To report any cases of fraud or to get advice about fraud or internet crime call Action Fraud on 0300 123 2040 or visit www.actionfraud.police.uk or dial 999 if you believe a crime to be in progress.
- Never feel under pressure to make decisions, which could lead to unnecessary, expensive or poor quality work being carried out.
- Always get at least two quotations before agreeing to get any work carried out.
- Ask someone you trust for a second opinion.
- If a trader calls at your home, you have a seven-day cooling off period in which you can cancel any contract above £35.
- If you are in any doubt, contact Consumer Direct on 08454 04 05 06.
If you are looking to have work carried out, The Suffolk Trader Scheme promotes the use of Checkatrade's directory of local tradesmen who have been verified by Suffolk Trading Standards.
The Check a Trade directory allows consumers to see what others have said about a trader, enabling you to find the right tradesman for your needs.
In exchange for this free service, you will be asked to give feedback on traders for others to read.
The website has been running for over 15 years, and receives over 26,000 daily visits.
If you are unable to access the online directory please call 0333 0146 190.
General advice for dealing with spam email:
- Do not open attachments or click on links in spam email
- Banks, companies, and HM Revenue and Customs will not ask for your username, password or personal details via email
- Email addresses and contents can be fake, even if they appeared to be from a legitimate organisation
- Never reply to spam email or ask to un-subscribe, it only confirms that your email account is active.

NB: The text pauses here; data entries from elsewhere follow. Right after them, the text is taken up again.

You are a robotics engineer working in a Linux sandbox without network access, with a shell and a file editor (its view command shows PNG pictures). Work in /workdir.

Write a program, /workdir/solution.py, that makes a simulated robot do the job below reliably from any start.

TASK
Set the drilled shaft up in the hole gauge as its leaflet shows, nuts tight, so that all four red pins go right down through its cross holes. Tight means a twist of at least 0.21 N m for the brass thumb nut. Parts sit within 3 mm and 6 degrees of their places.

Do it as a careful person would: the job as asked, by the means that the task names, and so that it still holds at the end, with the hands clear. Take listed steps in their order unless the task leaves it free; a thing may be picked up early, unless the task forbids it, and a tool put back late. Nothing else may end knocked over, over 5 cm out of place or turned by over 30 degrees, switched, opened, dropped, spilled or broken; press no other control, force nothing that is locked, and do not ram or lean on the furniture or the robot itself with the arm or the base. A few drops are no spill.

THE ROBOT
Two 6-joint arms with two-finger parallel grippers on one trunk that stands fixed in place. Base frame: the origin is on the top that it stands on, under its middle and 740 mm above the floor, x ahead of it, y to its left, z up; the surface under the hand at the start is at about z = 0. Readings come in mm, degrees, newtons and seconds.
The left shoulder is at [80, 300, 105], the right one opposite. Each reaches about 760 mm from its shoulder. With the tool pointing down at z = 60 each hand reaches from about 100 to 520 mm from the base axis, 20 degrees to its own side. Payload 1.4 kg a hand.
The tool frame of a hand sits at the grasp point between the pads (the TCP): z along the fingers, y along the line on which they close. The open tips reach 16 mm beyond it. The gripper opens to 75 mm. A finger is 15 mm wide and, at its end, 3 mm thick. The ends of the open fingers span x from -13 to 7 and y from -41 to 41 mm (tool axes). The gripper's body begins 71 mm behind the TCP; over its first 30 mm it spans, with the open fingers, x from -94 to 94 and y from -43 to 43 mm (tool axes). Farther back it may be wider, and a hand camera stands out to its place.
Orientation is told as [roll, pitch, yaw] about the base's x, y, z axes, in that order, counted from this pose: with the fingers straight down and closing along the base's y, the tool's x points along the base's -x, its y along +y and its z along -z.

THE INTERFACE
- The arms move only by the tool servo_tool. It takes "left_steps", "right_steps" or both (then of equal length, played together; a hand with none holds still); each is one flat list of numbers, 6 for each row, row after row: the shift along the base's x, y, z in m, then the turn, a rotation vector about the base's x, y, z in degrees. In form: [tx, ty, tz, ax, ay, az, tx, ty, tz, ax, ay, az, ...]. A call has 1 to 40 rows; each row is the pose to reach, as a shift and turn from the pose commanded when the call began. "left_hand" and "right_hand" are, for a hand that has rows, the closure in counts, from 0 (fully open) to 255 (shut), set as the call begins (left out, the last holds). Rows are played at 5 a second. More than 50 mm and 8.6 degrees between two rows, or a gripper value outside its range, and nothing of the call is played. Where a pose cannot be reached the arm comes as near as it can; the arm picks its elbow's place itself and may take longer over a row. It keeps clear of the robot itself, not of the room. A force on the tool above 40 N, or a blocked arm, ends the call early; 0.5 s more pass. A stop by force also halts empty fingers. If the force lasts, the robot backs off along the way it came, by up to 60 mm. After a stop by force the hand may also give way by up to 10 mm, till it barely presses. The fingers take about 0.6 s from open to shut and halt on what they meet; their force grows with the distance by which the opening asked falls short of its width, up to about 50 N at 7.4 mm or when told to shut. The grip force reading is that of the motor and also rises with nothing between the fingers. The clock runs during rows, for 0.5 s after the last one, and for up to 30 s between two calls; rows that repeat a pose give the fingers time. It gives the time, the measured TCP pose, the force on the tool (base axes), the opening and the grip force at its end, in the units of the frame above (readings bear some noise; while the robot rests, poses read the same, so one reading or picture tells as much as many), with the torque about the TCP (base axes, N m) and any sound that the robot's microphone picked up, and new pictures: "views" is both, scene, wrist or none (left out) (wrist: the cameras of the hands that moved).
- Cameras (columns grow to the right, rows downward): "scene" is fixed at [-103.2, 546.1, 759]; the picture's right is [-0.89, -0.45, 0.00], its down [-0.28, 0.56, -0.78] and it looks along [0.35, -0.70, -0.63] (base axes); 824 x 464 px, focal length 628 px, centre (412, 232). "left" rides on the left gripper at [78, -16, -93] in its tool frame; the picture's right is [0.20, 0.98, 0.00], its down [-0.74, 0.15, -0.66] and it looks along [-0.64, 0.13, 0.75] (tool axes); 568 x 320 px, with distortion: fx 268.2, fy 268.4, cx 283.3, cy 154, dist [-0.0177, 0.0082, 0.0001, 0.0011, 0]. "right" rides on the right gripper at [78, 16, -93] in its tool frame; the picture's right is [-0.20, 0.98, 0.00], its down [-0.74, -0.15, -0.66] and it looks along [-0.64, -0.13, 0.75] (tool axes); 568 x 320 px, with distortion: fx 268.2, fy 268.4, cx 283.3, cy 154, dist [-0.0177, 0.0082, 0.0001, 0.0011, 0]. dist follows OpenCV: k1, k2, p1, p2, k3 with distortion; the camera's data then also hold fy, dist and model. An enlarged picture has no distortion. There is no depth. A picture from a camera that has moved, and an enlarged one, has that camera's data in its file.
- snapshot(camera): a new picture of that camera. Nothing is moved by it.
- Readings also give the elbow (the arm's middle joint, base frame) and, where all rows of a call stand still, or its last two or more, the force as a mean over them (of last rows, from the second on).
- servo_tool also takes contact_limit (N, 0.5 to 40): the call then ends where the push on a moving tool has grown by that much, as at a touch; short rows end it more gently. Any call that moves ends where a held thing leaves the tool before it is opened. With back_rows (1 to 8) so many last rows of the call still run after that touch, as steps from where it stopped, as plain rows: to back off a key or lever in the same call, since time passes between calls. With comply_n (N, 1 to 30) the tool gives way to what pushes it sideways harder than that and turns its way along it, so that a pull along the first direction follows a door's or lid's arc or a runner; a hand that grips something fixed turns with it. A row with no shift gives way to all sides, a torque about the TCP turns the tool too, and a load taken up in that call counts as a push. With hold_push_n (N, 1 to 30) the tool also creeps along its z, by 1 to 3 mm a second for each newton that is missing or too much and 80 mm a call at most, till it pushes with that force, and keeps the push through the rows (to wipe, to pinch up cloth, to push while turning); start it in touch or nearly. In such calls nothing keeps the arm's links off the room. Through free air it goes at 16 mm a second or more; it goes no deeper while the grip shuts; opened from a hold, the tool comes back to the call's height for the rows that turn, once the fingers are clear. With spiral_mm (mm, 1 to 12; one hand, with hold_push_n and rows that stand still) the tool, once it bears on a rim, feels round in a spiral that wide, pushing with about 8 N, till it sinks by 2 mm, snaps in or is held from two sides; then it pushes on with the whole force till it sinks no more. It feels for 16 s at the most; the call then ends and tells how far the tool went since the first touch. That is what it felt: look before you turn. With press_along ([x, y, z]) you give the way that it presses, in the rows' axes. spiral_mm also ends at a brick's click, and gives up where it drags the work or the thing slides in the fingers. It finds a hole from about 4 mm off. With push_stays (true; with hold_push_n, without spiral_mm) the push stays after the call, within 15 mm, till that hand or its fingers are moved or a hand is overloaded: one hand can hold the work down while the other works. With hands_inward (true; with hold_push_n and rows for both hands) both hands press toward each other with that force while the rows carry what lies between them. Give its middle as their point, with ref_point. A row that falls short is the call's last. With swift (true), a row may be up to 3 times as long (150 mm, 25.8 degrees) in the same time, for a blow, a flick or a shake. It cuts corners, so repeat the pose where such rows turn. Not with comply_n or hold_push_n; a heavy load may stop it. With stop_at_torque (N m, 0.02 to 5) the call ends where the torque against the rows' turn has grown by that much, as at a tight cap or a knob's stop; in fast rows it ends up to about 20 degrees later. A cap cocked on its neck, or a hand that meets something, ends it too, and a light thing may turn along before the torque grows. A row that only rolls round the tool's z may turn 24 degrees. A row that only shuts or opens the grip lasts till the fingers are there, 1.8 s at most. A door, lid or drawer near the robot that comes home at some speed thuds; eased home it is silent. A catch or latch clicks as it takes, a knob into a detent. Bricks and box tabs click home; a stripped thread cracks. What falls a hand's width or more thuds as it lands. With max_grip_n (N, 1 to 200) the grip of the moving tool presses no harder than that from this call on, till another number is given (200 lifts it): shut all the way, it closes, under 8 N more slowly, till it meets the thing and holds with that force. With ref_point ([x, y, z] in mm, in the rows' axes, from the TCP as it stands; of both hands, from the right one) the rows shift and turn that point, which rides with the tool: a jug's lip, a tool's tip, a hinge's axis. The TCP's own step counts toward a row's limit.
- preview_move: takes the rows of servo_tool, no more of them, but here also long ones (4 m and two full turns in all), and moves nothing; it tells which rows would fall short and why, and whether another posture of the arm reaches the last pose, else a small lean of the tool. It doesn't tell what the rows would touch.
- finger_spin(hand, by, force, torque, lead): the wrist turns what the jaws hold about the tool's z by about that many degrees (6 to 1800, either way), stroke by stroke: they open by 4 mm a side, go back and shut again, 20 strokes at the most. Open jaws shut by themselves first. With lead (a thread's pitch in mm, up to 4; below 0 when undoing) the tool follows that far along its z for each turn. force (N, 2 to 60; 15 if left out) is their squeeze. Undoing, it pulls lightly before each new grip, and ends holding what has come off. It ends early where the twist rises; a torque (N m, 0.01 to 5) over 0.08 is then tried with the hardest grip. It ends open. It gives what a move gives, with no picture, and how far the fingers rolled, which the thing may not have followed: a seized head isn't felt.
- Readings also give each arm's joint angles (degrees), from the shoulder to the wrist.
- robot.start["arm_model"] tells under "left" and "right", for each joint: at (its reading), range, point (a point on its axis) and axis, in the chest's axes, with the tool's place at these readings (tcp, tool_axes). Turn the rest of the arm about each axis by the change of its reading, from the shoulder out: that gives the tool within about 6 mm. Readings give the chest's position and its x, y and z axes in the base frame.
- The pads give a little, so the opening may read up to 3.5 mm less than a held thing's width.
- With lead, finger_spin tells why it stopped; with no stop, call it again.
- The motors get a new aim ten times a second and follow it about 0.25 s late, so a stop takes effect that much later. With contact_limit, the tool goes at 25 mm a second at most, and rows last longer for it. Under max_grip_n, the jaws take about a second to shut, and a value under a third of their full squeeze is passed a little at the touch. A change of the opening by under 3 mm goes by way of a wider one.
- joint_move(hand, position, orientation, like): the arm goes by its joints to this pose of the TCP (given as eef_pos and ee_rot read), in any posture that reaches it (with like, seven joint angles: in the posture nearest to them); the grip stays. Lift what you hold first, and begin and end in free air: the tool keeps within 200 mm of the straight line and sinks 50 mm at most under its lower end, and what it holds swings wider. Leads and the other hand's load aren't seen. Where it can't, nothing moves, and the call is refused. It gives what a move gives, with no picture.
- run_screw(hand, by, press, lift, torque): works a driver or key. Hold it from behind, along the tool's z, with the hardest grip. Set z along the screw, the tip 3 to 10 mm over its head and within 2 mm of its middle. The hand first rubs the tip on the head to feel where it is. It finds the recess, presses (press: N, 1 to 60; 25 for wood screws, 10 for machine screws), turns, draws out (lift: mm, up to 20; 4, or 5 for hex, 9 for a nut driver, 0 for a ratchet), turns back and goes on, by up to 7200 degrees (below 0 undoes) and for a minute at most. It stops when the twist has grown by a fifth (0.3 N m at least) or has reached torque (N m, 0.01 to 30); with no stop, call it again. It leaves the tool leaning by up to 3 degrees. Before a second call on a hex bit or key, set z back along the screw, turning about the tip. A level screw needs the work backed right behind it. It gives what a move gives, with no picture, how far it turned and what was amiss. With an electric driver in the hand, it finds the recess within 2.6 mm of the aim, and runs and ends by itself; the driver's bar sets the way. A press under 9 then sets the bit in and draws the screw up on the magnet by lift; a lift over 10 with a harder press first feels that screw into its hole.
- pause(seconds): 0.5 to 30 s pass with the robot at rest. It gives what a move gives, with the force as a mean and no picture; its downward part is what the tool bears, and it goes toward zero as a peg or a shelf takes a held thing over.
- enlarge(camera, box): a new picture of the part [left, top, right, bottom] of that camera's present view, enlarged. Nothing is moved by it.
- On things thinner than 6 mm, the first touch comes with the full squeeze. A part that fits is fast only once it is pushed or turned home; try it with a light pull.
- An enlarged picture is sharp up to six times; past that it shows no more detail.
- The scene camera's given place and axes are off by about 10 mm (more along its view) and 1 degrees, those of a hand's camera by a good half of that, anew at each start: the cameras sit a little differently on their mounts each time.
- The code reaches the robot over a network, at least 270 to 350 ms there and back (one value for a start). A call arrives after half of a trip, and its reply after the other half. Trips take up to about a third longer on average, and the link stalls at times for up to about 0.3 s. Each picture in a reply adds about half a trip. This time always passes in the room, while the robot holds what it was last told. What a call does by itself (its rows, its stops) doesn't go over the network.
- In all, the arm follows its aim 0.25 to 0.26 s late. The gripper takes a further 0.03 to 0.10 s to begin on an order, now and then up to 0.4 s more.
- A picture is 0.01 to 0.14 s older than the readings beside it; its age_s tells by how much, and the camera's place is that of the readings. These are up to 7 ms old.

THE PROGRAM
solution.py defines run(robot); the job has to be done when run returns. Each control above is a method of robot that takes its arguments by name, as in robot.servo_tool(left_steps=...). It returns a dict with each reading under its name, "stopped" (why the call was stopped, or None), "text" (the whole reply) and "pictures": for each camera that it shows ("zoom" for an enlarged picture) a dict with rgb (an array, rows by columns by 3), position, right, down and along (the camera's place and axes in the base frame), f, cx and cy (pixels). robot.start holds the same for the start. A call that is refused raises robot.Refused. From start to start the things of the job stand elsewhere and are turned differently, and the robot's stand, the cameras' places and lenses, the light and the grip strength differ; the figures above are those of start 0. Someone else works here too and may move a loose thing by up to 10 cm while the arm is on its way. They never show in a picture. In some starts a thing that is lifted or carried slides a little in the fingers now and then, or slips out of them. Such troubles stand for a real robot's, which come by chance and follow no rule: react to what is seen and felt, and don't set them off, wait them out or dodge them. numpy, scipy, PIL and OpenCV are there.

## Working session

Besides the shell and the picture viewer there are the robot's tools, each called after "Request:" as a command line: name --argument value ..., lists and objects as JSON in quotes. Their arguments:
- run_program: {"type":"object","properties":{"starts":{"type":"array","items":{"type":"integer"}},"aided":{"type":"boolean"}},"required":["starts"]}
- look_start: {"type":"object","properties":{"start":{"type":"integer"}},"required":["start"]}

Most email services provide a "junk or safe list" which if activated can filter spam out of the users inbox
- If it is too good to be true, then its not true.
- Spammers will use current events to legitimise their message, sometimes within hours of the event.
- If you are suspicious of the sender, do not take the risk - always delete spam email
It is a fact that keeping windows and doors of houses, sheds and garages locked and secure significantly reduces the chances of being burgled – Lock up and keep safe.
Items stolen as a result of insecurities tend to be smaller things such as cameras, laptops, and mobile phones from houses, or tools, cycles and lawnmowers from sheds or garages.
It’s tempting at the end of a relaxing day in the Summer to leave items out such as games, BBQs, garden furniture, toys, and bicycles. These items are attractive to thieves and costly to replace. A few minutes packing up the garden could prevent later inconvenience and expense.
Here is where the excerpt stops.